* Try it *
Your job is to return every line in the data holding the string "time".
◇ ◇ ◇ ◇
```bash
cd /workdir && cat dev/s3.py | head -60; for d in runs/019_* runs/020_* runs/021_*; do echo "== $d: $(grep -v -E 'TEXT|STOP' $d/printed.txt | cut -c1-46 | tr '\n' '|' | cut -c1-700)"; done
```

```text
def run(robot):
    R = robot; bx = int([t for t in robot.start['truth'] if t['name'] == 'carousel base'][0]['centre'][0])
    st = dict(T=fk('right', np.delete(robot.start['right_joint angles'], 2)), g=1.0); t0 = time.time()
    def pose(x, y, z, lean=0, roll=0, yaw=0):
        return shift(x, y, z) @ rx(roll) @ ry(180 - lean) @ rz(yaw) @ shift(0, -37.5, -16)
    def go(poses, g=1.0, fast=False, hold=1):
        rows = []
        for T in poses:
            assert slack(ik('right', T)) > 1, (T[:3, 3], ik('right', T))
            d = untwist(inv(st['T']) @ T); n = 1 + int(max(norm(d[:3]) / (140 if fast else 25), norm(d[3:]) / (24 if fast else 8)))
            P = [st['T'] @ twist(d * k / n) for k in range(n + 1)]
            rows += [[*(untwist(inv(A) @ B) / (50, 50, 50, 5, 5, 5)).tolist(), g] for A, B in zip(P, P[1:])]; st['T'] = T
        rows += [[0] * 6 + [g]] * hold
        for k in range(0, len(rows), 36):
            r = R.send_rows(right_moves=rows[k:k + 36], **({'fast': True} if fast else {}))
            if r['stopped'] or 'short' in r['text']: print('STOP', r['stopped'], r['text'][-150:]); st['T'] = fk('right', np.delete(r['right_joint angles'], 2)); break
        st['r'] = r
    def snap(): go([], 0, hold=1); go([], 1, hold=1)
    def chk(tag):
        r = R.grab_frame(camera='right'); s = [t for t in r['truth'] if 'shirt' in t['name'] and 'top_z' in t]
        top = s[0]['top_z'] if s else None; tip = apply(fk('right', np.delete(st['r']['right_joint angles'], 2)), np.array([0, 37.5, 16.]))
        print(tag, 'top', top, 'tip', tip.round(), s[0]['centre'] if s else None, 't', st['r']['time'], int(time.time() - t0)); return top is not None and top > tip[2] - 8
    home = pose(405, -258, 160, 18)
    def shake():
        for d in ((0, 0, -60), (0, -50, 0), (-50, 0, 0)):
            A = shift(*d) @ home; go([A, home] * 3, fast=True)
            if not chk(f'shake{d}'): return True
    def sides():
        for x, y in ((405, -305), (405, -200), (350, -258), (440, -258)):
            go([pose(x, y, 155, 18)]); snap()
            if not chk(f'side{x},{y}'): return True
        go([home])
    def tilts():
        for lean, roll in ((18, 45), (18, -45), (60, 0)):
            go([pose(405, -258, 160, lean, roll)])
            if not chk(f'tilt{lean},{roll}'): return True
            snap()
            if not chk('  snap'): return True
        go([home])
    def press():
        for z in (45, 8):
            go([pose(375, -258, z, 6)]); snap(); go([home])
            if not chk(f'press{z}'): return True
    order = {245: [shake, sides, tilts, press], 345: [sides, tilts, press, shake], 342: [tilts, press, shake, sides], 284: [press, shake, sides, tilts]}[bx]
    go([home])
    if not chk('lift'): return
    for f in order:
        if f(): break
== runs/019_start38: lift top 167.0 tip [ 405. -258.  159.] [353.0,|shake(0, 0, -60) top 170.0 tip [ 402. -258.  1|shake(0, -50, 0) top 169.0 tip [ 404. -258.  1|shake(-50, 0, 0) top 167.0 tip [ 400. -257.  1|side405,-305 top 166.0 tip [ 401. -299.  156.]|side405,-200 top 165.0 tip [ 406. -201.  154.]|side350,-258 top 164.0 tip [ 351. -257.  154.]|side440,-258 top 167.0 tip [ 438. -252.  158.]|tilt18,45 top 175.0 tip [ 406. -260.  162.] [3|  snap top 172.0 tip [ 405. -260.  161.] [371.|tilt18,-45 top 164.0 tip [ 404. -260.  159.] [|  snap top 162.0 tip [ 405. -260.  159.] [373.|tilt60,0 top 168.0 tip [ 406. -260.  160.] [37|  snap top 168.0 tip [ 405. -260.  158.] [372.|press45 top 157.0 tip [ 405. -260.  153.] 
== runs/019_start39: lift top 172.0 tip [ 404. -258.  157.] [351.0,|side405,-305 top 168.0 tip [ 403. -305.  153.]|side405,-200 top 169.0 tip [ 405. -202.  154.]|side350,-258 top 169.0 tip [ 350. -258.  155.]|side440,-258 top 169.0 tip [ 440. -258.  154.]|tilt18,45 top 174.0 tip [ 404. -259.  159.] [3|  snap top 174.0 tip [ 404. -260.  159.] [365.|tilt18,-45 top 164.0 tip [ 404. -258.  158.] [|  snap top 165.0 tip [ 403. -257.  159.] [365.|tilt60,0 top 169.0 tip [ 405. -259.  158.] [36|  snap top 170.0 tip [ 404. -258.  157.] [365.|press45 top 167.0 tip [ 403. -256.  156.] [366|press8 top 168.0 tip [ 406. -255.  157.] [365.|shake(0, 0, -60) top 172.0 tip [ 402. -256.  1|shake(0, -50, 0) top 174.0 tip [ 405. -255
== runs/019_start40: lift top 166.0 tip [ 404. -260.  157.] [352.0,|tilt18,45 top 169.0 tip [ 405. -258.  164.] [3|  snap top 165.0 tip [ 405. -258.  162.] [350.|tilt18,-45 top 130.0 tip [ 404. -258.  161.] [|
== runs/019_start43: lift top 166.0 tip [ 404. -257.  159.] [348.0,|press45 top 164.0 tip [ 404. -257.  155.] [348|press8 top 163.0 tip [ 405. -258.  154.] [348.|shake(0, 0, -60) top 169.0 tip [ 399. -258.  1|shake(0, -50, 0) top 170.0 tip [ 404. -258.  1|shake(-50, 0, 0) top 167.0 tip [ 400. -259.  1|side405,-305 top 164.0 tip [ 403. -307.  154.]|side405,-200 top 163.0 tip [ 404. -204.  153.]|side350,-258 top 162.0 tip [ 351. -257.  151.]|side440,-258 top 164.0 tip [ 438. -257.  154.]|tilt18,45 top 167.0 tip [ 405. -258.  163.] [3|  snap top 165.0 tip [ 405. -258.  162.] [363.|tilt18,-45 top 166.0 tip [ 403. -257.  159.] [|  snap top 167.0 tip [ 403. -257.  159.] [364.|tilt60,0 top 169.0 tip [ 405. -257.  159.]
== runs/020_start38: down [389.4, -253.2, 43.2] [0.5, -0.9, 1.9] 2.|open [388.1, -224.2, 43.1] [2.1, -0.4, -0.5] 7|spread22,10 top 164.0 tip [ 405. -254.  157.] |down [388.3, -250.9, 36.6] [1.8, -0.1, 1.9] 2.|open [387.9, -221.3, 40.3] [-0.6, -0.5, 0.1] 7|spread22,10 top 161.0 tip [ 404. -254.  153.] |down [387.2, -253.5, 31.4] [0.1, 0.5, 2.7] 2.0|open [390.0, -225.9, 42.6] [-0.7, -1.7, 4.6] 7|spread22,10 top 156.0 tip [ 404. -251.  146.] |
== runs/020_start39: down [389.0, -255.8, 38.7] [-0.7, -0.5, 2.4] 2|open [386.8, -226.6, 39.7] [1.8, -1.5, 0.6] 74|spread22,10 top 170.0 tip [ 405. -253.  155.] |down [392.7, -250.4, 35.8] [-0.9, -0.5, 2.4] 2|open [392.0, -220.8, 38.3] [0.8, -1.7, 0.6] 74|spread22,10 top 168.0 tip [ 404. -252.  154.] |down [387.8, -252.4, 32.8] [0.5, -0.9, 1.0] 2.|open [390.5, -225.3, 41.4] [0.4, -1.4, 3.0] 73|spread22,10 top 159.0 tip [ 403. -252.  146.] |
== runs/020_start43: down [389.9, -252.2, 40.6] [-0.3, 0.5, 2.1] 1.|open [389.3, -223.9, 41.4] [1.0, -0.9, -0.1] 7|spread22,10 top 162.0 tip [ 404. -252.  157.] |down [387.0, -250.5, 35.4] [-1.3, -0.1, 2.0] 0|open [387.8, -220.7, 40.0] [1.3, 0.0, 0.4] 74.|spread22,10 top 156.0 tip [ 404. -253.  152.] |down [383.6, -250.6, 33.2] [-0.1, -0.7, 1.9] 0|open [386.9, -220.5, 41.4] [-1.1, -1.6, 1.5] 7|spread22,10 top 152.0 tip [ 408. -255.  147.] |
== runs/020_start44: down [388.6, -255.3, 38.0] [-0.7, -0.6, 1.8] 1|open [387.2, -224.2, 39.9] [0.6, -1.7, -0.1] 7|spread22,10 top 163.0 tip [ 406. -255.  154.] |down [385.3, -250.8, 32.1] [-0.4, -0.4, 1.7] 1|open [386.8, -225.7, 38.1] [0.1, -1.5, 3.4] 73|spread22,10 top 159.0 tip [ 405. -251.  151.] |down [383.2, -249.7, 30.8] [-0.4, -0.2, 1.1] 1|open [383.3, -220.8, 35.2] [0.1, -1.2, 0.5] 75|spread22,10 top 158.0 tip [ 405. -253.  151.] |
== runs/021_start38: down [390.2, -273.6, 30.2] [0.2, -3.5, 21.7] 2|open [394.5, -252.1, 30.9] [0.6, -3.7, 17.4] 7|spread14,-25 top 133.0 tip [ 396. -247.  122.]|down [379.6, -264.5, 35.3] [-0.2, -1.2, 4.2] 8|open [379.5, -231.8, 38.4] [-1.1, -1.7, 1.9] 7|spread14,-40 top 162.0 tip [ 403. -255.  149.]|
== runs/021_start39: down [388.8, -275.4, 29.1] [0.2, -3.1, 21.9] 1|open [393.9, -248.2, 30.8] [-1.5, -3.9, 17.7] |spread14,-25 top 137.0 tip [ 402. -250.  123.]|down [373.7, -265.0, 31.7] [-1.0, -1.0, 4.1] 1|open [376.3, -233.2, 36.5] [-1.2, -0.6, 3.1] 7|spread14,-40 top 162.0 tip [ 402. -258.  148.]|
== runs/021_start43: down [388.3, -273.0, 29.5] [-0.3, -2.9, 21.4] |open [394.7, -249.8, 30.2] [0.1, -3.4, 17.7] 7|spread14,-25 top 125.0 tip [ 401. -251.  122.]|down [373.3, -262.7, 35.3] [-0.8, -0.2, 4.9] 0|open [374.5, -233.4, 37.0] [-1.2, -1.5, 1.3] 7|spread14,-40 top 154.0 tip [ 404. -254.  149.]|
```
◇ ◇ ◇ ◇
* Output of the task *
    st = dict(T=fk('right', np.delete(robot.start['right_joint angles'], 2)), g=1.0); t0 = time.time()
        print(tag, 'top', top, 'tip', tip.round(), s[0]['centre'] if s else None, 't', st['r']['time'], int(time.time() - t0)); return top is not None and top > tip[2] - 8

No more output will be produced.